On June 26, 1849, a cholera outbreak began, with the first death occurring the following day. Of the 120 residents at the time, 53 residents died over the following 5 weeks.

The Boston Township Council is composed of five members with a council president.

==Geography==
According to the 2010 census, Boston has a total area of 0.21 sqmi, all land.

==Demographics==

Historical population
| Census | Pop. | Note | %± |
| 1880 | 137 |  | — |
| 1890 | 146 |  | 6.6% |
| 1900 | 134 |  | −8.2% |
| 1910 | 122 |  | −9.0% |
| 1920 | 190 |  | 55.7% |
| 1930 | 184 |  | −3.2% |
| 1940 | 182 |  | −1.1% |
| 1950 | 257 |  | 41.2% |
| 1960 | 240 |  | −6.6% |
| 1970 | 210 |  | −12.5% |
| 1980 | 189 |  | −10.0% |
| 1990 | 159 |  | −15.9% |
| 2000 | 177 |  | 11.3% |
| 2010 | 138 |  | −22.0% |
| 2020 | 150 |  | 8.7% |
U.S. Decennial Census

===2010 census===
As of the 2010 census, there were 138 people, 60 households, and 41 families living in the town. The population density was 657.1 PD/sqmi. There were 67 housing units at an average density of 319.0 /sqmi. The racial makeup of the town was 97.8% White, 0.7% Native American, and 1.4% Asian.

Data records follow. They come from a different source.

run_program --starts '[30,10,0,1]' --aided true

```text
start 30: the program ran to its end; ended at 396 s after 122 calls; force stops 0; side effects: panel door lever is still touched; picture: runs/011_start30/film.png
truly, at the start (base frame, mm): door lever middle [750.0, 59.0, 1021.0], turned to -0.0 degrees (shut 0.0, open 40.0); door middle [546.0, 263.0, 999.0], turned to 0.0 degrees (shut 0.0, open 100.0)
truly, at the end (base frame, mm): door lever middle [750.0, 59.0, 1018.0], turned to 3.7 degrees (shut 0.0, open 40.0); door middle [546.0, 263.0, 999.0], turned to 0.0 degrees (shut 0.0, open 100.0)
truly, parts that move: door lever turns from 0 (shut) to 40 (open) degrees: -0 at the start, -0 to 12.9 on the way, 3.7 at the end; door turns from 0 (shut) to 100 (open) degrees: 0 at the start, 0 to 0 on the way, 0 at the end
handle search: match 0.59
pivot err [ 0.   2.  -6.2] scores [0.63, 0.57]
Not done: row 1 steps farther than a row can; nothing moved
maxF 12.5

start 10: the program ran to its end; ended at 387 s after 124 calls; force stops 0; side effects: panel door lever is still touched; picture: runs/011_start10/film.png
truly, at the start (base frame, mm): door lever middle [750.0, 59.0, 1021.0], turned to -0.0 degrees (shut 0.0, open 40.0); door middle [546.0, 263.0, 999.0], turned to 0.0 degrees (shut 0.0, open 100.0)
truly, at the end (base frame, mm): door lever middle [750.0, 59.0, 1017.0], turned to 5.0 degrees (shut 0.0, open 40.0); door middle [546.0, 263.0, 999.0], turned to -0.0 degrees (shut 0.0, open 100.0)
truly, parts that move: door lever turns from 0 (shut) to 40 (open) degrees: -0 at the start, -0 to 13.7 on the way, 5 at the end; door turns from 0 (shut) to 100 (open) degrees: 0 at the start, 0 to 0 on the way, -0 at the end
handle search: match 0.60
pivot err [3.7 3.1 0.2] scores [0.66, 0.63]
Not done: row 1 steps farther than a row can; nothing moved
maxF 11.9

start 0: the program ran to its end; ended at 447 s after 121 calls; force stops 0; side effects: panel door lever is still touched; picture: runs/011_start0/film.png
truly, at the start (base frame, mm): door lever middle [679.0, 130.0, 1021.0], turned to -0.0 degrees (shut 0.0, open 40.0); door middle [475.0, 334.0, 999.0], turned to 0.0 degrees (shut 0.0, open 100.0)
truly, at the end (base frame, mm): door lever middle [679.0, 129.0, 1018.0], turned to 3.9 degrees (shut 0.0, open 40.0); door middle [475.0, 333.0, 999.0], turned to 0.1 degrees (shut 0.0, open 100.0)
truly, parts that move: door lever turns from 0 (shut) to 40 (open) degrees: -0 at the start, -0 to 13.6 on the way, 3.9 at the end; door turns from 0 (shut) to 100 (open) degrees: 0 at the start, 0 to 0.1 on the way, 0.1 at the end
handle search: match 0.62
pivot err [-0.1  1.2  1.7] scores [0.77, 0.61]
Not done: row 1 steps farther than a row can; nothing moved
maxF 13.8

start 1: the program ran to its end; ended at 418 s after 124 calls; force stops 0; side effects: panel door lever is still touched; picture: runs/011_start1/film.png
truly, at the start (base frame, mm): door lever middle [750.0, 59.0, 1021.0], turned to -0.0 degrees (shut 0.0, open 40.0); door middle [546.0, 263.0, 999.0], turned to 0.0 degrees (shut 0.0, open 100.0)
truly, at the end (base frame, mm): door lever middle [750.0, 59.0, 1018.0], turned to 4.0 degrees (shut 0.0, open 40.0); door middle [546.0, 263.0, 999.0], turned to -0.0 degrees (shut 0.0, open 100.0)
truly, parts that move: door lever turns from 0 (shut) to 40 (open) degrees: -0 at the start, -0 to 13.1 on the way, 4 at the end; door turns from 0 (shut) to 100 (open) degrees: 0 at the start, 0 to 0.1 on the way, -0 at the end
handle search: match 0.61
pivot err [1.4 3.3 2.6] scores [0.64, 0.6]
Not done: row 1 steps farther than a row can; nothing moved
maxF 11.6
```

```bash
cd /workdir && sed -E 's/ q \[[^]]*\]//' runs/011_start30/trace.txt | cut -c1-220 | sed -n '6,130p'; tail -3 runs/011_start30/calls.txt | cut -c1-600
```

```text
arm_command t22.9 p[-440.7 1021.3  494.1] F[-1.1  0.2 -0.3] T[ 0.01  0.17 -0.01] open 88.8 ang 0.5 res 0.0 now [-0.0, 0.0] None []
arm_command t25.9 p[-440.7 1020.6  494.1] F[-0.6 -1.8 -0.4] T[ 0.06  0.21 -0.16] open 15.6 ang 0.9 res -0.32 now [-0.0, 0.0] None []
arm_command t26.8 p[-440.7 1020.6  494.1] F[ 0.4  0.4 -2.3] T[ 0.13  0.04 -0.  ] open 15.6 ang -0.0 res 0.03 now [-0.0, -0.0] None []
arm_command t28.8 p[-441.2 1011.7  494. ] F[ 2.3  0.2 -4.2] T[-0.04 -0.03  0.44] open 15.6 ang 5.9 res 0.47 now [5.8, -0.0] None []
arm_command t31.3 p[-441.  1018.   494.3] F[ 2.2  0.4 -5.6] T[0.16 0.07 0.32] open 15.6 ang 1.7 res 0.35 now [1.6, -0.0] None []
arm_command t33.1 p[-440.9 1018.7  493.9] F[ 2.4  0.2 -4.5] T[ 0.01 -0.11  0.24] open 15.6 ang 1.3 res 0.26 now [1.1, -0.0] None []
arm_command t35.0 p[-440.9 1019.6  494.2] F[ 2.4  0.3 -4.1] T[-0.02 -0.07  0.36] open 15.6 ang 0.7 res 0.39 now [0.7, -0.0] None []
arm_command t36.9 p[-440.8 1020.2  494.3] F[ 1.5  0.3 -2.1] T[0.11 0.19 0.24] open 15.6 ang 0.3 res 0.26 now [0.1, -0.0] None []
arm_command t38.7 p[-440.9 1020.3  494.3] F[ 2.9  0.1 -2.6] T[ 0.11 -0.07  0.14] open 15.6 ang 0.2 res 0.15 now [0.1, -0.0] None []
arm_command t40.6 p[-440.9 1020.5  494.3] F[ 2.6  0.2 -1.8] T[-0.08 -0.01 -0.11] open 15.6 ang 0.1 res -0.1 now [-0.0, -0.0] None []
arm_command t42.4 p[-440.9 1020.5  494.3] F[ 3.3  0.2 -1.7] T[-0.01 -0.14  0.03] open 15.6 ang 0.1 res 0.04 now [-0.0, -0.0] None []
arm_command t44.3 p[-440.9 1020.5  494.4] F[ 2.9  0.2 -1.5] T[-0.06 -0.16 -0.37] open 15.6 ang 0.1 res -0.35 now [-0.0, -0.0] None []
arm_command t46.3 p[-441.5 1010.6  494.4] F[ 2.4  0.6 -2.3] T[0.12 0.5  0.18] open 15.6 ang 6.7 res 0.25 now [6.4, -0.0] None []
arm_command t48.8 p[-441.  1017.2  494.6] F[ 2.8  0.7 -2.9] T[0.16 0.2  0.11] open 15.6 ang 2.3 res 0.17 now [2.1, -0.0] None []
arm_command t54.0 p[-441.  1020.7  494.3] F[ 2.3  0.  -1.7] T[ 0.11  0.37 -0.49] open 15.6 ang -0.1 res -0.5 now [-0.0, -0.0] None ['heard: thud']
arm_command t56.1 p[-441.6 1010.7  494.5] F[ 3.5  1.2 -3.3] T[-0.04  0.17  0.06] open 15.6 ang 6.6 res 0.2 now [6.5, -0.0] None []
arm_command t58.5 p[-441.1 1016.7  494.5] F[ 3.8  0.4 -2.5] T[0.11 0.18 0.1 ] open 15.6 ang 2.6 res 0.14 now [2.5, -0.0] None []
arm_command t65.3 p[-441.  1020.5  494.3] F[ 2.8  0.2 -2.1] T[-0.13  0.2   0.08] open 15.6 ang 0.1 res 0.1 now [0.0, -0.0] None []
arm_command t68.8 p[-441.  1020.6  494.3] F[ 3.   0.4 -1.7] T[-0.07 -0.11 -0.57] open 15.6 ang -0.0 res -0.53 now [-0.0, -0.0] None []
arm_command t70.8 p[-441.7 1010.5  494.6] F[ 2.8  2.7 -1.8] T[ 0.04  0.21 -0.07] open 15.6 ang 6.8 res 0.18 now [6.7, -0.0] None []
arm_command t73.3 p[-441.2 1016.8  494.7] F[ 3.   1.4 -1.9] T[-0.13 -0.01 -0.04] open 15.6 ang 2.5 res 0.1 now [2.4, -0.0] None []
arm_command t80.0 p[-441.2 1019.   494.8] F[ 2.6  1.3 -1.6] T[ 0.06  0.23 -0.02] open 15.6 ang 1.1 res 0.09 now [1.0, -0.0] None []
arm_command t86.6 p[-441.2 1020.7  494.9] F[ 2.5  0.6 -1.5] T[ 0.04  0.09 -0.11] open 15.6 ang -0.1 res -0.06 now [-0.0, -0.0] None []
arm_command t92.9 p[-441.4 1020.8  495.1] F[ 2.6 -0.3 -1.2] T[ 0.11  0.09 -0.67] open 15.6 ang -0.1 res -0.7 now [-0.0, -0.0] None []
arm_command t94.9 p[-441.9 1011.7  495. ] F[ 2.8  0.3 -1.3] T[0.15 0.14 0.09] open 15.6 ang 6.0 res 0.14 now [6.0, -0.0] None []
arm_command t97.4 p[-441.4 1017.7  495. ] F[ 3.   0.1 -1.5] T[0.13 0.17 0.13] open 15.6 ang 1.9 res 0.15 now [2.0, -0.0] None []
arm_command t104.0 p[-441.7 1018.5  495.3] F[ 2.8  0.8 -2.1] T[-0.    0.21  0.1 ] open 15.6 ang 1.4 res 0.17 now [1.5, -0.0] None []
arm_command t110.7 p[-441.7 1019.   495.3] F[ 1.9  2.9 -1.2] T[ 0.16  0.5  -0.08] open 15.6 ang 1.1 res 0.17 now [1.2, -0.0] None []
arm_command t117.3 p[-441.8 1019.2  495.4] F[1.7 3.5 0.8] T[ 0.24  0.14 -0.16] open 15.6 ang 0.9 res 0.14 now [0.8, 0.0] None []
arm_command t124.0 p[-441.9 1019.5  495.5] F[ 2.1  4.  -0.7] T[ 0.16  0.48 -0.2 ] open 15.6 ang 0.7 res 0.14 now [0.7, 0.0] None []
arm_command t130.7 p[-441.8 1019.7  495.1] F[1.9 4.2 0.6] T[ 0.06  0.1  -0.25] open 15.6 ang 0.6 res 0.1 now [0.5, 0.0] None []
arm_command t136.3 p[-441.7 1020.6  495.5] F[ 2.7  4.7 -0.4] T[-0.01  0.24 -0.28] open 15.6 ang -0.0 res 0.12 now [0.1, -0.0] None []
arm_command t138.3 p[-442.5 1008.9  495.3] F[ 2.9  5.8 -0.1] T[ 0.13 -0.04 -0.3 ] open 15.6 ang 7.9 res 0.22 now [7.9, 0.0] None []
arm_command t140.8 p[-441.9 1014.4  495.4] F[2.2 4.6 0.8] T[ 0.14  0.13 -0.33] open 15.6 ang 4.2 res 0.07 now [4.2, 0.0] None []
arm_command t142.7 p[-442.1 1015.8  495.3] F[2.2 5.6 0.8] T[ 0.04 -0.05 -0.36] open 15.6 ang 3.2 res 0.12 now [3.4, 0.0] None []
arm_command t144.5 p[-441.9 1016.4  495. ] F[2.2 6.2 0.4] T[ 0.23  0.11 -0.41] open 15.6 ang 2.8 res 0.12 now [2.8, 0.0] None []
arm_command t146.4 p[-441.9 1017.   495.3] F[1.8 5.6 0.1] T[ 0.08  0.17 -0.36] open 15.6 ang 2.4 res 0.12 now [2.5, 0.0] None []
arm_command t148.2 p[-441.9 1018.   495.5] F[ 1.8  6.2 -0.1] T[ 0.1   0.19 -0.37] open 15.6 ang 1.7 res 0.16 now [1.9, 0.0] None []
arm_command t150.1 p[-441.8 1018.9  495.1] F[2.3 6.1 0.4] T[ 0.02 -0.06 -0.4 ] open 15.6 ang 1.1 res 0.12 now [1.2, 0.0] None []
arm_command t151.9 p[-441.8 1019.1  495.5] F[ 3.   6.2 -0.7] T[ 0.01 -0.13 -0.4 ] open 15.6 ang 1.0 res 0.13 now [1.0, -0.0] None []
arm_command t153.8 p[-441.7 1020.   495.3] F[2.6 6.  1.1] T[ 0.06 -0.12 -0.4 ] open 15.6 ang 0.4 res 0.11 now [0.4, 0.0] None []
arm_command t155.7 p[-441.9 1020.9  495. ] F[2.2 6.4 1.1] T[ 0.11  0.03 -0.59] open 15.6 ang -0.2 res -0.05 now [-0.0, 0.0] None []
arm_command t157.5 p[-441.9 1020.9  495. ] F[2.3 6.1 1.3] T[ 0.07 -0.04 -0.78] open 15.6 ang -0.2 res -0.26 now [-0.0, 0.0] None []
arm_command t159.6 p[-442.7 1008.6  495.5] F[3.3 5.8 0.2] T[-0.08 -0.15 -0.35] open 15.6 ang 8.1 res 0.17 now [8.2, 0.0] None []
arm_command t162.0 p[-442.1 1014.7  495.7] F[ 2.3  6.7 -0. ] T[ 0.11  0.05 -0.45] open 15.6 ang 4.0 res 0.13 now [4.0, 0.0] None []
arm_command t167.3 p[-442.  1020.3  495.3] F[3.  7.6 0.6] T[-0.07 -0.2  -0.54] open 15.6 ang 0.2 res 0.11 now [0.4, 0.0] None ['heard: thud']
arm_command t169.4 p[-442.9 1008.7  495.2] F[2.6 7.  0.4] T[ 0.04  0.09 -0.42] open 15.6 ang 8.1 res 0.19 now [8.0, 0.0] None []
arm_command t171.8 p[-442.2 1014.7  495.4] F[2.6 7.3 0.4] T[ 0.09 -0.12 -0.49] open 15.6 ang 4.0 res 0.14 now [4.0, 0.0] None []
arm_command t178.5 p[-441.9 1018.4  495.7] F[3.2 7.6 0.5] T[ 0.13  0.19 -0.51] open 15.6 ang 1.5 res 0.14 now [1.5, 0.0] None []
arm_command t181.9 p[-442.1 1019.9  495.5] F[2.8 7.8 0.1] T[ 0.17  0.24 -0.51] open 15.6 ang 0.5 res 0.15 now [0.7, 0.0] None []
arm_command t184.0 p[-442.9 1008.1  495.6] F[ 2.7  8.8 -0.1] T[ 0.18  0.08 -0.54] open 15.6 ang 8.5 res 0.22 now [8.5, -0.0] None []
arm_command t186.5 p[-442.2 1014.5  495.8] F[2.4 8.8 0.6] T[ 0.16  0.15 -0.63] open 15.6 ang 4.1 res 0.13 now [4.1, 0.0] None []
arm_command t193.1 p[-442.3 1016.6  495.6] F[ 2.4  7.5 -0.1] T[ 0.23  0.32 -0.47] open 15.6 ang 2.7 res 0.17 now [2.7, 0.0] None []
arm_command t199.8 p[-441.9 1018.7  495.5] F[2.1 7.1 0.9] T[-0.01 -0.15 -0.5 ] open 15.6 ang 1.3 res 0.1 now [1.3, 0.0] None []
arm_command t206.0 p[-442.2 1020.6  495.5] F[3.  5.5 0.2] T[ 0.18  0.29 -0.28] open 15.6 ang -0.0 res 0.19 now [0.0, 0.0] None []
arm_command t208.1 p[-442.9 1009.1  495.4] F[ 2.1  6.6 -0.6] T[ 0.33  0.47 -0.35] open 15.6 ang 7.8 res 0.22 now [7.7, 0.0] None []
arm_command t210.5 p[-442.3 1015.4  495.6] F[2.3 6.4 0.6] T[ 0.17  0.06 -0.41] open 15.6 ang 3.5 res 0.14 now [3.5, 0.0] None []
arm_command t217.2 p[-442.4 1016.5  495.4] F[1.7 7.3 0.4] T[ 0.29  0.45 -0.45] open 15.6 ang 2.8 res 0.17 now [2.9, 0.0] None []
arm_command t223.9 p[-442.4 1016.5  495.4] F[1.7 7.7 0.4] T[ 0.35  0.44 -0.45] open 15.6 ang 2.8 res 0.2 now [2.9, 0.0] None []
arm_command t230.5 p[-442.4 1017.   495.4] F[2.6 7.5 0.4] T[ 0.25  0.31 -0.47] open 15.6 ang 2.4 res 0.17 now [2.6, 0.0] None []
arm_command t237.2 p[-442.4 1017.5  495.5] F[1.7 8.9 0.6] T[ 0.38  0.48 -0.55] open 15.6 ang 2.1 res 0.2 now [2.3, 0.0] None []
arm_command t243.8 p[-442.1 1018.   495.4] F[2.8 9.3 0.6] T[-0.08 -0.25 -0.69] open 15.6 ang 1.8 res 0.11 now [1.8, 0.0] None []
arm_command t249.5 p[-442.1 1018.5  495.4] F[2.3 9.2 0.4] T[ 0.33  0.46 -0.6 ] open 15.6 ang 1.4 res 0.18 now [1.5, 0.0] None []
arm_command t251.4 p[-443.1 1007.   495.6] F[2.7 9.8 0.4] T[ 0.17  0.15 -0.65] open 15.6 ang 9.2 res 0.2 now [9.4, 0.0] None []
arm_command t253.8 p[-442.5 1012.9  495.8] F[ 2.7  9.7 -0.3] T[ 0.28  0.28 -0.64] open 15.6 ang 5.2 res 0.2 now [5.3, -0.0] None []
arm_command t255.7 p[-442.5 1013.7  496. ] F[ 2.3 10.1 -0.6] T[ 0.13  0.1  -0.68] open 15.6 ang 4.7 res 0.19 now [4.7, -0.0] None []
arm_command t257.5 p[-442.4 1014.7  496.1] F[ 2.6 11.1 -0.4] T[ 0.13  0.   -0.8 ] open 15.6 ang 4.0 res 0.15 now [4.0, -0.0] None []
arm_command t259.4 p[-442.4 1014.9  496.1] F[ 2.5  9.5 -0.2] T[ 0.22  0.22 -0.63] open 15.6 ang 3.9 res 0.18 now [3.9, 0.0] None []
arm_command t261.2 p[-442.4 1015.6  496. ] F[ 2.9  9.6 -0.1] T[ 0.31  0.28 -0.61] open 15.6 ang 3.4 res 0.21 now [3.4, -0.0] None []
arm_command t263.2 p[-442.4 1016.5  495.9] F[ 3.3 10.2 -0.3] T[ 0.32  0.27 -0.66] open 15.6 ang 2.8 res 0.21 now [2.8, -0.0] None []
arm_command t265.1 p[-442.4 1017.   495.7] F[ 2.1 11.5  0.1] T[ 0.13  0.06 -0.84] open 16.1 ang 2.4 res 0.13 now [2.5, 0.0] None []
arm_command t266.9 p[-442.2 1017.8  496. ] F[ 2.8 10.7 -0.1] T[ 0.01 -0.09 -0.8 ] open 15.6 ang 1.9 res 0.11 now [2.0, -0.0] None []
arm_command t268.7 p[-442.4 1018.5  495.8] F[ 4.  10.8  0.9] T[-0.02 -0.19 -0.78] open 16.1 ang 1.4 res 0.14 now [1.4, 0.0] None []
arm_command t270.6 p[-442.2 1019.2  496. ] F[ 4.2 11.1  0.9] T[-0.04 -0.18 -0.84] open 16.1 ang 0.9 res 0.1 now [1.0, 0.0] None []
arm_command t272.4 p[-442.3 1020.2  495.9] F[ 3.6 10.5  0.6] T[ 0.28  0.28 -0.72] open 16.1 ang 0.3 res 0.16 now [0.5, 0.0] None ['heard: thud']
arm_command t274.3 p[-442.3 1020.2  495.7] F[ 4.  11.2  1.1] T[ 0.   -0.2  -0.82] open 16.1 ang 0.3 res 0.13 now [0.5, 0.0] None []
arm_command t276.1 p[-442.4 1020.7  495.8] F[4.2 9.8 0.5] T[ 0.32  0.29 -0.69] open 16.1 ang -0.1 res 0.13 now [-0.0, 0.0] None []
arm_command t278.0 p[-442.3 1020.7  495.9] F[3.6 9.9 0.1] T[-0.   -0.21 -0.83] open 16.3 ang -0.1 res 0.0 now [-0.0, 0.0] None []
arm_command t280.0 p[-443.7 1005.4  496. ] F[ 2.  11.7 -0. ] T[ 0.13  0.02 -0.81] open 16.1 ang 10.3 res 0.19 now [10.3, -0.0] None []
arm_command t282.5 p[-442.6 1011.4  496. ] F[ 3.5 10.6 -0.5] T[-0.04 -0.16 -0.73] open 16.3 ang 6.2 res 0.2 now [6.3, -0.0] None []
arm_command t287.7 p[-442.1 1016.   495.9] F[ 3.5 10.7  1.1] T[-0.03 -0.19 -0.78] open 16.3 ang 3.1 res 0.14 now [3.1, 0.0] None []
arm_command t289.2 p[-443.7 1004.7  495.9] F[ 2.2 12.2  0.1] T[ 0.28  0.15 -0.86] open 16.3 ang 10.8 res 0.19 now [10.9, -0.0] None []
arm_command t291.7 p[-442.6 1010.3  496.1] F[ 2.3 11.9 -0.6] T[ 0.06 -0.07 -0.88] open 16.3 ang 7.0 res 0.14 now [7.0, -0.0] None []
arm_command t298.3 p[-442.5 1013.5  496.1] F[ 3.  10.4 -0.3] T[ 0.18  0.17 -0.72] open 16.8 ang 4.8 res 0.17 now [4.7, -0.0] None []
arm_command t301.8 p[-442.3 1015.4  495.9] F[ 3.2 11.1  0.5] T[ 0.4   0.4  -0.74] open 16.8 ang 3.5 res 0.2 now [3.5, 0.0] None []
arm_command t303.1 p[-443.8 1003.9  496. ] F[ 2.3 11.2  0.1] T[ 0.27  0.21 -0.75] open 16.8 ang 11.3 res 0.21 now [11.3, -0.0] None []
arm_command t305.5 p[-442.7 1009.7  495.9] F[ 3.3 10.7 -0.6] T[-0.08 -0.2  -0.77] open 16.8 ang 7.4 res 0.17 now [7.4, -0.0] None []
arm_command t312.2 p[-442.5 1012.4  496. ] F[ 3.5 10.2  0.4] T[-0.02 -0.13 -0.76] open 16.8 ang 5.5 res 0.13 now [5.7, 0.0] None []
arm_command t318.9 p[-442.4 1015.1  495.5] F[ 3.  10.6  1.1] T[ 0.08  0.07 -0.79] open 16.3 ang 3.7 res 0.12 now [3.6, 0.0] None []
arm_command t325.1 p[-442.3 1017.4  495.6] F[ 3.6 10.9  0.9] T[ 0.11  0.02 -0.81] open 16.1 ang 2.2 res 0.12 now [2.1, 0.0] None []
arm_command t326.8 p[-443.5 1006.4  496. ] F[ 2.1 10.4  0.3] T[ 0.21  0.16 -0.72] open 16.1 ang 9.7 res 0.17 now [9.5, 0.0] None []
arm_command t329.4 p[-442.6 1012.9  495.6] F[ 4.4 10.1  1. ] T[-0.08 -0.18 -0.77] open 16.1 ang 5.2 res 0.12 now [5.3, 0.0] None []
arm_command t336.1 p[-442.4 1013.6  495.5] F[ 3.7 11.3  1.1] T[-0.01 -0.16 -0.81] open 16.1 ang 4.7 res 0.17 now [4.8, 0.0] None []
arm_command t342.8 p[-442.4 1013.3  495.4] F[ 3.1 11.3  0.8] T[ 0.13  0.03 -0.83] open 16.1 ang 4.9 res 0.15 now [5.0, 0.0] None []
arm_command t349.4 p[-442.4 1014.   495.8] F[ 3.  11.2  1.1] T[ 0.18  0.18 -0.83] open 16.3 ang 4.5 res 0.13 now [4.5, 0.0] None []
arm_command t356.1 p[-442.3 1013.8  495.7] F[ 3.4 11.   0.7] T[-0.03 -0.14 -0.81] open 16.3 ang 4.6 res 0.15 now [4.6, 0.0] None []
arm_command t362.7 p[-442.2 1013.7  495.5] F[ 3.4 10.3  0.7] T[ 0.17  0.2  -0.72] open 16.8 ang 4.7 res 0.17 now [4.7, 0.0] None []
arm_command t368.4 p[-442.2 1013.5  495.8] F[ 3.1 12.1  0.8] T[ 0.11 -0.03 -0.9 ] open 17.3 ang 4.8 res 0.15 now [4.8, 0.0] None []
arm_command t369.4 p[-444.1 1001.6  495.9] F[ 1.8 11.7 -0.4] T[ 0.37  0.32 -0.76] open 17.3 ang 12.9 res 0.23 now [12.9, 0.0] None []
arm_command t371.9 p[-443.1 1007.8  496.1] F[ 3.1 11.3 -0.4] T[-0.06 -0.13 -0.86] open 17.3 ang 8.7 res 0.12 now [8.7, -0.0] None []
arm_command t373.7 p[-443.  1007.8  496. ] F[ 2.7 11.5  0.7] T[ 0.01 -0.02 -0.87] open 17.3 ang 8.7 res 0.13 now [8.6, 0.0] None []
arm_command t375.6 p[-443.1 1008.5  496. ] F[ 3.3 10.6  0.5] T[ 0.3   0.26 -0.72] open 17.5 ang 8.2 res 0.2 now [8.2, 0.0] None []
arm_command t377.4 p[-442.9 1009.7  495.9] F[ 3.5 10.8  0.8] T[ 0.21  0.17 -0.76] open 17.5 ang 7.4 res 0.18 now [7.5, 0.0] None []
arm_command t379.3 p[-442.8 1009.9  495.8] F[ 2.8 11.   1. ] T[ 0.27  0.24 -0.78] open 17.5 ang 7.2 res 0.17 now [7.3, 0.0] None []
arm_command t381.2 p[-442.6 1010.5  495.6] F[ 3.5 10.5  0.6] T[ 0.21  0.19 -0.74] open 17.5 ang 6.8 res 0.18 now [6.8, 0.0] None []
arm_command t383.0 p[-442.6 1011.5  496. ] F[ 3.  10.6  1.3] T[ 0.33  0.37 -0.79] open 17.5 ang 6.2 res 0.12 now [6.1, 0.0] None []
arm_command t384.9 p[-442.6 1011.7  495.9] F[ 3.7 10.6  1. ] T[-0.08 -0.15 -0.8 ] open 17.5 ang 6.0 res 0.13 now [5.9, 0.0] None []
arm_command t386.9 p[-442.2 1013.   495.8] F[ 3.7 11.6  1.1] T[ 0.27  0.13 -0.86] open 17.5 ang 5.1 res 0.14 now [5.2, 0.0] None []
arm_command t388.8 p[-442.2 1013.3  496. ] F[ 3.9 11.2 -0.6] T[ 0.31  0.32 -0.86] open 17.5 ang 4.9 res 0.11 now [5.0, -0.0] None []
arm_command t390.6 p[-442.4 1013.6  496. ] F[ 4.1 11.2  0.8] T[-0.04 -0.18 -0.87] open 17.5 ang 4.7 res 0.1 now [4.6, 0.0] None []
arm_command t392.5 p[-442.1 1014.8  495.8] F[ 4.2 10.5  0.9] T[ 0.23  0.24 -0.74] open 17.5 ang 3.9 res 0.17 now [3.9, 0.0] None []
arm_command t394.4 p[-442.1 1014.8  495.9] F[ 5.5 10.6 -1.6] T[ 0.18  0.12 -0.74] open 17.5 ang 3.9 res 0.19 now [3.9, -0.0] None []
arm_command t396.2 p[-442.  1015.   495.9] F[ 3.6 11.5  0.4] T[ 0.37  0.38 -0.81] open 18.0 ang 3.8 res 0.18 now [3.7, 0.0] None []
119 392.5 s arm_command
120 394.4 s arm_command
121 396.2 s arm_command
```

There were 60 households, of which 30.0% had children under the age of 18 living with them, 58.3% were married couples living together, 6.7% had a female householder with no husband present, 3.3% had a male householder with no wife present, and 31.7% were non-families. 25.0% of all households were made up of individuals, and 11.7% had someone living alone who was 65 years of age or older. The average household size was 2.30 and the average family size was 2.68.

The median age in the town was 42 years. 22.5% of residents were under the age of 18; 5% were between the ages of 18 and 24; 26.7% were from 25 to 44; 26% were from 45 to 64; and 19.6% were 65 years of age or older. The gender makeup of the town was 52.2% male and 47.8% female.

===2000 census===
As of the 2000 census, there were 177 people, 67 households, and 52 families living in the town. The population density was 838.5 PD/sqmi. There were 70 housing units at an average density of 331.6 /sqmi. The racial makeup of the town was 99.44% White, and 0.56% from two or more races. Hispanic or Latino of any race were 0.56% of the population.

There were 67 households, out of which 37.3% had children under the age of 18 living with them, 68.7% were married couples living together, 7.5% had a female householder with no husband present, and 20.9% were non-families. 17.9% of all households were made up of individuals, and 9.0% had someone living alone who was 65 years of age or older. The average household size was 2.64 and the average family size was 3.02.

In the town, the population was spread out, with 24.9% under the age of 18, 8.5% from 18 to 24, 34.5% from 25 to 44, 22.0% from 45 to 64, and 10.2% who were 65 years of age or older. The median age was 35 years. For every 100 females, there were 98.9 males. For every 100 females age 18 and over, there were 92.8 males.

The median income for a household in the town was $50,625, and the median income for a family was $46,875. Males had a median income of $35,625 versus $20,179 for females. The per capita income for the town was $19,852. None of the families and 2.5% of the population were living below the poverty line.

==Infrastructure==
Richmond Municipal Airport is located near Boston.